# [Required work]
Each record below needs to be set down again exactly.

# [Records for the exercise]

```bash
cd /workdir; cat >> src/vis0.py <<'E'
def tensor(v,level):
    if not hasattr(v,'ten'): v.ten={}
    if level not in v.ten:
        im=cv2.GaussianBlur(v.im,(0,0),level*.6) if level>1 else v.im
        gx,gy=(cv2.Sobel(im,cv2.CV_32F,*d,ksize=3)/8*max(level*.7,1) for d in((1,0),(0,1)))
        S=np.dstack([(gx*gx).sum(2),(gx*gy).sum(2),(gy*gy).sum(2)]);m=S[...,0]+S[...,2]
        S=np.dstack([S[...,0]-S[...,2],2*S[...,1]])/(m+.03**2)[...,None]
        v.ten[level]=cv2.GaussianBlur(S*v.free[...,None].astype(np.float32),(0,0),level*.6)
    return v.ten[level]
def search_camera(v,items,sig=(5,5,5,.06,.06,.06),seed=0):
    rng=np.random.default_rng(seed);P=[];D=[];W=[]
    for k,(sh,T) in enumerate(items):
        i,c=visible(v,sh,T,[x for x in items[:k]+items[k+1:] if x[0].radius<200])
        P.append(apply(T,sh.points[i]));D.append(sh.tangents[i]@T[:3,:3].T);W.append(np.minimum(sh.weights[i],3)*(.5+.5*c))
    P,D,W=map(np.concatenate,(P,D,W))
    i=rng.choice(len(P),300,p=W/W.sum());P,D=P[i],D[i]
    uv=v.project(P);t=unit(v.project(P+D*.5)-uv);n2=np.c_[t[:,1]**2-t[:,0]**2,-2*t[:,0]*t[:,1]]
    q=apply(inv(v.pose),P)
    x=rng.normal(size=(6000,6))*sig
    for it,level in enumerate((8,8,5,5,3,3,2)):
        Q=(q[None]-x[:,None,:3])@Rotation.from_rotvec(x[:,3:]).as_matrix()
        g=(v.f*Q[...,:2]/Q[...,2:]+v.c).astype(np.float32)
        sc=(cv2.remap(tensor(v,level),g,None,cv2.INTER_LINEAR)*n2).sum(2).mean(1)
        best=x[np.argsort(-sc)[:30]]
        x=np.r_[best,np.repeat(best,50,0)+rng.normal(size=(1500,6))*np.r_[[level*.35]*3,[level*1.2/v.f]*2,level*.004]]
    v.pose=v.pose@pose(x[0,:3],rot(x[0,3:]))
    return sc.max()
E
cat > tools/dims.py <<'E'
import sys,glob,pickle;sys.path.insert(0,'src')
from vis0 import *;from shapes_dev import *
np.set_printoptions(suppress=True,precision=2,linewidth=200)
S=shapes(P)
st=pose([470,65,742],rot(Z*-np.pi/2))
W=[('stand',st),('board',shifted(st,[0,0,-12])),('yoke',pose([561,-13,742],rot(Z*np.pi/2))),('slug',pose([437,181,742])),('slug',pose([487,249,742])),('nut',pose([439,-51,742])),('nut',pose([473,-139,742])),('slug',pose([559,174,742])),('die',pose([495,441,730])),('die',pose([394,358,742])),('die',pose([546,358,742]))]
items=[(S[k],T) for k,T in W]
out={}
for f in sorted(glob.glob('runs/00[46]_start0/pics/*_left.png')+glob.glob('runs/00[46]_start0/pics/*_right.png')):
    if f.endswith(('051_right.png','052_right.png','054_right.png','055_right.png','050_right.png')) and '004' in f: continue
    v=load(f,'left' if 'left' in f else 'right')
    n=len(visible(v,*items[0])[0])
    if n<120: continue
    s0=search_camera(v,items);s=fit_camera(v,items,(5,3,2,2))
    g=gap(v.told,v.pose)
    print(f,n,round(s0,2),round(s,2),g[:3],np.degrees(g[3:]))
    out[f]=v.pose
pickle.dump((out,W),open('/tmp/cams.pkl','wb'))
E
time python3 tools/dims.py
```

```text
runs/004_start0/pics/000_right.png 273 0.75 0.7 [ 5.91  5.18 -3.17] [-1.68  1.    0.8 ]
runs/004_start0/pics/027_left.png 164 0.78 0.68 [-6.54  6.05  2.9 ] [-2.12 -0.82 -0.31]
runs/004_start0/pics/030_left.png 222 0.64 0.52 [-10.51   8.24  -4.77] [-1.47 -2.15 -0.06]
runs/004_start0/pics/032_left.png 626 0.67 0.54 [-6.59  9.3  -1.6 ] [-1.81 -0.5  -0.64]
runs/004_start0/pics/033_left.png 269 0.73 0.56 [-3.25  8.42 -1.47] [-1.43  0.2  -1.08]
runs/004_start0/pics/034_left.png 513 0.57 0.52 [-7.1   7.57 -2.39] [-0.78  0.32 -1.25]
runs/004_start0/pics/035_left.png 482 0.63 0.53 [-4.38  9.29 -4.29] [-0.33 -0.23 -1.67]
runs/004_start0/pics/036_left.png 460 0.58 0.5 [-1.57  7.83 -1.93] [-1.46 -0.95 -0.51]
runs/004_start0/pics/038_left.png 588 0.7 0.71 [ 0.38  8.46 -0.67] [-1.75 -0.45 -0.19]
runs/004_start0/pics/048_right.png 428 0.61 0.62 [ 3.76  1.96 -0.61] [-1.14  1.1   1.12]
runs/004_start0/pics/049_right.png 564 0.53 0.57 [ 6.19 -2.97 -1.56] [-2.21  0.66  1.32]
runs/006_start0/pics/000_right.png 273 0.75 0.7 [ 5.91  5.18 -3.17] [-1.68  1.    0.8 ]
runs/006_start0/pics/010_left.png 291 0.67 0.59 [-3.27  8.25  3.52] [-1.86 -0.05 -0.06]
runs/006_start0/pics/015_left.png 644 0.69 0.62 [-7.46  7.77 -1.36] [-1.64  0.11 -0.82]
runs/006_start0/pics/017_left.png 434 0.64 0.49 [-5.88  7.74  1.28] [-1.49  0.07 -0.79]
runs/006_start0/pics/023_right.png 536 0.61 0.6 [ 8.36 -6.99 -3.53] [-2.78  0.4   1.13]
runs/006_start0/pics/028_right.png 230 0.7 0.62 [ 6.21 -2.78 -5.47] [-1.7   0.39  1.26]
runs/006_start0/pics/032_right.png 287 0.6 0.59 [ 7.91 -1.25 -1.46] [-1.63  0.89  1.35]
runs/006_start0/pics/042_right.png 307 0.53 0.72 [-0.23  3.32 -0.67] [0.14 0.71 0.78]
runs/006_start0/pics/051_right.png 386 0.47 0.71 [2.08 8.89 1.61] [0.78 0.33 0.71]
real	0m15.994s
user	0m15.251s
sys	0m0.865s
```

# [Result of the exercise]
```bash
cd /workdir; cat >> src/vis0.py <<'E'
def tensor(v,level):
    if not hasattr(v,'ten'): v.ten={}
    if level not in v.ten:
        im=cv2.GaussianBlur(v.im,(0,0),level*.6) if level>1 else v.im
        gx,gy=(cv2.Sobel(im,cv2.CV_32F,*d,ksize=3)/8*max(level*.7,1) for d in((1,0),(0,1)))
        S=np.dstack([(gx*gx).sum(2),(gx*gy).sum(2),(gy*gy).sum(2)]);m=S[...,0]+S[...,2]
        S=np.dstack([S[...,0]-S[...,2],2*S[...,1]])/(m+.03**2)[...,None]
        v.ten[level]=cv2.GaussianBlur(S*v.free[...,None].astype(np.float32),(0,0),level*.6)
    return v.ten[level]
def search_camera(v,items,sig=(5,5,5,.06,.06,.06),seed=0):
    rng=np.random.default_rng(seed);P=[];D=[];W=[]
    for k,(sh,T) in enumerate(items):
        i,c=visible(v,sh,T,[x for x in items[:k]+items[k+1:] if x[0].radius<200])
        P.append(apply(T,sh.points[i]));D.append(sh.tangents[i]@T[:3,:3].T);W.append(np.minimum(sh.weights[i],3)*(.5+.5*c))
    P,D,W=map(np.concatenate,(P,D,W))
    i=rng.choice(len(P),300,p=W/W.sum());P,D=P[i],D[i]
    uv=v.project(P);t=unit(v.project(P+D*.5)-uv);n2=np.c_[t[:,1]**2-t[:,0]**2,-2*t[:,0]*t[:,1]]
    q=apply(inv(v.pose),P)
    x=rng.normal(size=(6000,6))*sig
    for it,level in enumerate((8,8,5,5,3,3,2)):
        Q=(q[None]-x[:,None,:3])@Rotation.from_rotvec(x[:,3:]).as_matrix()
        g=(v.f*Q[...,:2]/Q[...,2:]+v.c).astype(np.float32)
        sc=(cv2.remap(tensor(v,level),g,None,cv2.INTER_LINEAR)*n2).sum(2).mean(1)
        best=x[np.argsort(-sc)[:30]]
        x=np.r_[best,np.repeat(best,50,0)+rng.normal(size=(1500,6))*np.r_[[level*.35]*3,[level*1.2/v.f]*2,level*.004]]
    v.pose=v.pose@pose(x[0,:3],rot(x[0,3:]))
    return sc.max()
E
cat > tools/dims.py <<'E'
import sys,glob,pickle;sys.path.insert(0,'src')
from vis0 import *;from shapes_dev import *
np.set_printoptions(suppress=True,precision=2,linewidth=200)
S=shapes(P)
st=pose([470,65,742],rot(Z*-np.pi/2))
W=[('stand',st),('board',shifted(st,[0,0,-12])),('yoke',pose([561,-13,742],rot(Z*np.pi/2))),('slug',pose([437,181,742])),('slug',pose([487,249,742])),('nut',pose([439,-51,742])),('nut',pose([473,-139,742])),('slug',pose([559,174,742])),('die',pose([495,441,730])),('die',pose([394,358,742])),('die',pose([546,358,742]))]
items=[(S[k],T) for k,T in W]
out={}
for f in sorted(glob.glob('runs/00[46]_start0/pics/*_left.png')+glob.glob('runs/00[46]_start0/pics/*_right.png')):
    if f.endswith(('051_right.png','052_right.png','054_right.png','055_right.png','050_right.png')) and '004' in f: continue
    v=load(f,'left' if 'left' in f else 'right')
    n=len(visible(v,*items[0])[0])
    if n<120: continue
    s0=search_camera(v,items);s=fit_camera(v,items,(5,3,2,2))
    g=gap(v.told,v.pose)
    print(f,n,round(s0,2),round(s,2),g[:3],np.degrees(g[3:]))
    out[f]=v.pose
pickle.dump((out,W),open('/tmp/cams.pkl','wb'))
E
time python3 tools/dims.py
```

```text
runs/004_start0/pics/000_right.png 273 0.75 0.7 [ 5.91  5.18 -3.17] [-1.68  1.    0.8 ]
runs/004_start0/pics/027_left.png 164 0.78 0.68 [-6.54  6.05  2.9 ] [-2.12 -0.82 -0.31]
runs/004_start0/pics/030_left.png 222 0.64 0.52 [-10.51   8.24  -4.77] [-1.47 -2.15 -0.06]
runs/004_start0/pics/032_left.png 626 0.67 0.54 [-6.59  9.3  -1.6 ] [-1.81 -0.5  -0.64]
runs/004_start0/pics/033_left.png 269 0.73 0.56 [-3.25  8.42 -1.47] [-1.43  0.2  -1.08]
runs/004_start0/pics/034_left.png 513 0.57 0.52 [-7.1   7.57 -2.39] [-0.78  0.32 -1.25]
runs/004_start0/pics/035_left.png 482 0.63 0.53 [-4.38  9.29 -4.29] [-0.33 -0.23 -1.67]
runs/004_start0/pics/036_left.png 460 0.58 0.5 [-1.57  7.83 -1.93] [-1.46 -0.95 -0.51]
runs/004_start0/pics/038_left.png 588 0.7 0.71 [ 0.38  8.46 -0.67] [-1.75 -0.45 -0.19]
runs/004_start0/pics/048_right.png 428 0.61 0.62 [ 3.76  1.96 -0.61] [-1.14  1.1   1.12]
runs/004_start0/pics/049_right.png 564 0.53 0.57 [ 6.19 -2.97 -1.56] [-2.21  0.66  1.32]
runs/006_start0/pics/000_right.png 273 0.75 0.7 [ 5.91  5.18 -3.17] [-1.68  1.    0.8 ]
runs/006_start0/pics/010_left.png 291 0.67 0.59 [-3.27  8.25  3.52] [-1.86 -0.05 -0.06]
runs/006_start0/pics/015_left.png 644 0.69 0.62 [-7.46  7.77 -1.36] [-1.64  0.11 -0.82]
runs/006_start0/pics/017_left.png 434 0.64 0.49 [-5.88  7.74  1.28] [-1.49  0.07 -0.79]
runs/006_start0/pics/023_right.png 536 0.61 0.6 [ 8.36 -6.99 -3.53] [-2.78  0.4   1.13]
runs/006_start0/pics/028_right.png 230 0.7 0.62 [ 6.21 -2.78 -5.47] [-1.7   0.39  1.26]
runs/006_start0/pics/032_right.png 287 0.6 0.59 [ 7.91 -1.25 -1.46] [-1.63  0.89  1.35]
runs/006_start0/pics/042_right.png 307 0.53 0.72 [-0.23  3.32 -0.67] [0.14 0.71 0.78]
runs/006_start0/pics/051_right.png 386 0.47 0.71 [2.08 8.89 1.61] [0.78 0.33 0.71]
real	0m15.994s
user	0m15.251s
sys	0m0.865s
```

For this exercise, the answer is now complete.